Offensichtlich erzeugte die Begegnung mit Gott von Angesicht zu Angesicht solch
eine Ausstrahlung, dass sie sich noch danach widerspiegelt. Mose selbst war das
nicht bewusst - aber Aaron und dem ganzen Volk sehr wohl.
Dieser
Widerschein war so stark, dass die Menschen sich fürchteten: Sie spürten, dass
diese außergewöhnliche Nähe zu Gott ausschließlich Mose vorbehalten war.
Nach der Erfahrung mit den ersten Tafeln, dem Zorn über das goldene Kalb hatten
sie gehörigen Respekt vor Gott gelernt. So verhüllt Mose sein Gesicht mit
einer Decke, damit die Ausstrahlung seiner Begegnung mit Gott sein Volk nicht ängstlich
macht. - Die Decke steht in meinen Augen für einen barmherzigen Umgang mit
Gottes Nähe - sie soll uns nicht verbrennen, sondern uns Orientierung schenken.

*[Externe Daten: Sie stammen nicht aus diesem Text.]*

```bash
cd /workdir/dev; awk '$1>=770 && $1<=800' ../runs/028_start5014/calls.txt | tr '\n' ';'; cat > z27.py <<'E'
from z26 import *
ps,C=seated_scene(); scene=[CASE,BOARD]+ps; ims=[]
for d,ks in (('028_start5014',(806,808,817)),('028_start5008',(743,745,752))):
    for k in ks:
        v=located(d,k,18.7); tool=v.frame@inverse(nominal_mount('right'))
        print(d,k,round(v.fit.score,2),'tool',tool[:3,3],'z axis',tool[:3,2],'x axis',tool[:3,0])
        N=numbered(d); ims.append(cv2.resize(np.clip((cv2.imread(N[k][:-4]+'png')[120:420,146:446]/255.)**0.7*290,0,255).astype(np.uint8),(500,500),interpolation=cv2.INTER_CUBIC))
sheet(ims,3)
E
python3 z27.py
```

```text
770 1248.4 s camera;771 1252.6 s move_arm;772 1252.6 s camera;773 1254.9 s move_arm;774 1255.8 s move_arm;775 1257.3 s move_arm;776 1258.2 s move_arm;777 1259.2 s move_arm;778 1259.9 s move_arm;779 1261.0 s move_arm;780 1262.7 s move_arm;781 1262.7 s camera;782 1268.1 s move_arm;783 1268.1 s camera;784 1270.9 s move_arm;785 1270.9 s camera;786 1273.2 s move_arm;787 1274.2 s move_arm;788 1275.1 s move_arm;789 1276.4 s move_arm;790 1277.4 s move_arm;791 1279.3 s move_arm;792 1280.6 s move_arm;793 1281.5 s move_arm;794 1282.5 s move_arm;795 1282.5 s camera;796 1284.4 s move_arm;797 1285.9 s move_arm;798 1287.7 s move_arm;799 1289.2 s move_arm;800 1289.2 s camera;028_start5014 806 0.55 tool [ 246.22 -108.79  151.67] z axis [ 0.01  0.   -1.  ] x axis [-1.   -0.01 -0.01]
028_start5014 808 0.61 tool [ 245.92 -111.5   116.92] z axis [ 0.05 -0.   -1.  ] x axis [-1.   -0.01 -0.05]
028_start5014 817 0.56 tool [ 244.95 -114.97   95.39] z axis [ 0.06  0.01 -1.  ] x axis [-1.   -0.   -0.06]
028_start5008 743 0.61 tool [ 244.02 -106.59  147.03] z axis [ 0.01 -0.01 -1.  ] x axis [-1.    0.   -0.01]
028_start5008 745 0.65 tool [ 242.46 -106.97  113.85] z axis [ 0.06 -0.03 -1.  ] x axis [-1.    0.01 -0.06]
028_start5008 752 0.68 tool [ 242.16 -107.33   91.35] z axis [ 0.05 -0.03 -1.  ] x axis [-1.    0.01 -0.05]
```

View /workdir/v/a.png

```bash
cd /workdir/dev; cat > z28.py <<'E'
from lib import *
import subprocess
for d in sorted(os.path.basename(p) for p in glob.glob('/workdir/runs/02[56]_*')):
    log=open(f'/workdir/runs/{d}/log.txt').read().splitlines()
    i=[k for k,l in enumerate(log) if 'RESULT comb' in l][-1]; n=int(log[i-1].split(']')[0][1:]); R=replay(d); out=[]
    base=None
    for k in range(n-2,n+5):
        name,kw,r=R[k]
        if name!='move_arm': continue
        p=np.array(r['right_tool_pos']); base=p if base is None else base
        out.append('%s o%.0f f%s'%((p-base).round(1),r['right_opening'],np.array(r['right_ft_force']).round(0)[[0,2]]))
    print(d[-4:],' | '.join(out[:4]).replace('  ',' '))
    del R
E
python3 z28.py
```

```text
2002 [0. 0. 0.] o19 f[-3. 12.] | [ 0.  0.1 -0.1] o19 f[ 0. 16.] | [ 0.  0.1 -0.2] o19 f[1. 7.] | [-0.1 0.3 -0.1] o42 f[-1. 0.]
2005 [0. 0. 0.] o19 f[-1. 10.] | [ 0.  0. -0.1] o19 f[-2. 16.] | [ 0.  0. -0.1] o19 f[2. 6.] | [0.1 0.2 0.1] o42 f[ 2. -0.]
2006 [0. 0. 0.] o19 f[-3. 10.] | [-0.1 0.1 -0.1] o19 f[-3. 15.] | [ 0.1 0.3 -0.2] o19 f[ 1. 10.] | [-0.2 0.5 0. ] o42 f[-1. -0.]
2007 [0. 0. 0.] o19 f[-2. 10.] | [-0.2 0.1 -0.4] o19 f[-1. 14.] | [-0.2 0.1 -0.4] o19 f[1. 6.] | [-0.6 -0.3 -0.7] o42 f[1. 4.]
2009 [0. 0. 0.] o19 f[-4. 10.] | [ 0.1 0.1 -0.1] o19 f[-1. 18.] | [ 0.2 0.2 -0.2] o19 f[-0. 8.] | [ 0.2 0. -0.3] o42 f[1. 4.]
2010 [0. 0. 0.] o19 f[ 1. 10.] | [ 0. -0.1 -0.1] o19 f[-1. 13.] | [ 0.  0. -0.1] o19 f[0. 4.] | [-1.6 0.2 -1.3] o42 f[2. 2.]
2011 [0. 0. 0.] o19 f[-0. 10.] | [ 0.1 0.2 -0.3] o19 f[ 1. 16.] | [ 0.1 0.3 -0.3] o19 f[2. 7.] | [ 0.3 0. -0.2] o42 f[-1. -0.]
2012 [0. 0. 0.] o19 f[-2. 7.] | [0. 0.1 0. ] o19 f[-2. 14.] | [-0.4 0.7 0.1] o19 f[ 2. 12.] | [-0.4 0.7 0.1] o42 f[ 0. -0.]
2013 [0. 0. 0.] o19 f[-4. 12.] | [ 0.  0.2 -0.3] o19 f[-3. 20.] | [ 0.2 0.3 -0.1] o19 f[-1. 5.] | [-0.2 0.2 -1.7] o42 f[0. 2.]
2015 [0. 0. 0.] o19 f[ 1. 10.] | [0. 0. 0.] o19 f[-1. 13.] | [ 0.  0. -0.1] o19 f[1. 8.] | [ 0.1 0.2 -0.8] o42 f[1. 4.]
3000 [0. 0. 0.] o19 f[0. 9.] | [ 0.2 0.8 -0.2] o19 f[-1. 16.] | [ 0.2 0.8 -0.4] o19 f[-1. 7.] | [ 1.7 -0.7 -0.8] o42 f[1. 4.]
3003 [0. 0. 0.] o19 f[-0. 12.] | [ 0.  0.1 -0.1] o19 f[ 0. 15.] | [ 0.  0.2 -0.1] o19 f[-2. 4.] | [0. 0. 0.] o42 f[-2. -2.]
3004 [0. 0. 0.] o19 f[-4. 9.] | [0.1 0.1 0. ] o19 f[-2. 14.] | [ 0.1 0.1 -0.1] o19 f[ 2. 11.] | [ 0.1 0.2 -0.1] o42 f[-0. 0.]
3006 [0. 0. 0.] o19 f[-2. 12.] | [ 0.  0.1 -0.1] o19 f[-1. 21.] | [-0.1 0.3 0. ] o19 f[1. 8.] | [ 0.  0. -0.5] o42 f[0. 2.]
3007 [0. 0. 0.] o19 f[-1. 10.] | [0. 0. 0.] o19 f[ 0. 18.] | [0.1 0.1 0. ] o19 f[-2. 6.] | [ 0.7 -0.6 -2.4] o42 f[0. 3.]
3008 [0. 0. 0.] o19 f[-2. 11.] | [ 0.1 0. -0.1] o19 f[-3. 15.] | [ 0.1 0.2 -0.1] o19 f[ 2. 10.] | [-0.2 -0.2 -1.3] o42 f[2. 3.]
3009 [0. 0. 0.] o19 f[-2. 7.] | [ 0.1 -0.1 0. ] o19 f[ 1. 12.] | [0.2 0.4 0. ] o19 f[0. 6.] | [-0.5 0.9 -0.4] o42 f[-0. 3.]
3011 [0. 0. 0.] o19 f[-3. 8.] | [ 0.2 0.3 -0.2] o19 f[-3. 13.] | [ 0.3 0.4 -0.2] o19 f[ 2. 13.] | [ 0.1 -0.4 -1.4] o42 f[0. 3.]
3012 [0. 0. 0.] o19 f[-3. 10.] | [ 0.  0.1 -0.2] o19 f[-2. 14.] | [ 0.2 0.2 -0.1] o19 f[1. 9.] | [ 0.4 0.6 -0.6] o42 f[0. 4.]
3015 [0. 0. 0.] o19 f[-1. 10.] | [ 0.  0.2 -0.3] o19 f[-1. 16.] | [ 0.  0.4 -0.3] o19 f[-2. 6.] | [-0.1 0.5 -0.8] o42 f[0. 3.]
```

Solch eine Ausstrahlung liegt allein bei Gott, sie bleibt den Menschen
verborgen, die sie an sich tragen. Und viele Menschen brauchen etwas Distanz -
wir sind nicht alle Mosetypen, es gibt auch Aaron- und Miriamtypen, die gerne
weiter hinten mitarbeiten.
Glanz
von Gott kann Menschen so verändern, dass es anderen nicht verborgen bleibt.
Und dann entsteht eine Art Respekt, den die Bibel mit einem alten Begriff
„Gottesfurcht“ nennt: Ich spüre, ich habe es mit dem Schöpfer des
Universums zu tun. Und er begegnet uns in schwachen und angefochtenen Menschen.
Es
gibt aber auch Glanz von innen, aus einem von der Liebe veränderten Wesen. Da
wo ein Herz von Gottes Geist angesteckt, be-geist-ert wird. „Herz“ bedeutet
in der Sprache der Bibel meine Personmitte.
Es können glänzende Augen entstehen, wo Begeisterung sich ausbreitet,
die sich auf andere überträgt. Die Hirnforschung hat entdeckt, dass sich
Emotionen wie etwa Begeisterung im Gehirn durch sog. „Spiegelneuronen“ übertragen:
Wir fühlen mit, weil die Gefühle anderer die gleichen Gefühle in uns
hervorrufen können[5].
Ein geistlicher Mensch ist ein Mensch, dem Gottes Geist das Herz angesteckt hat.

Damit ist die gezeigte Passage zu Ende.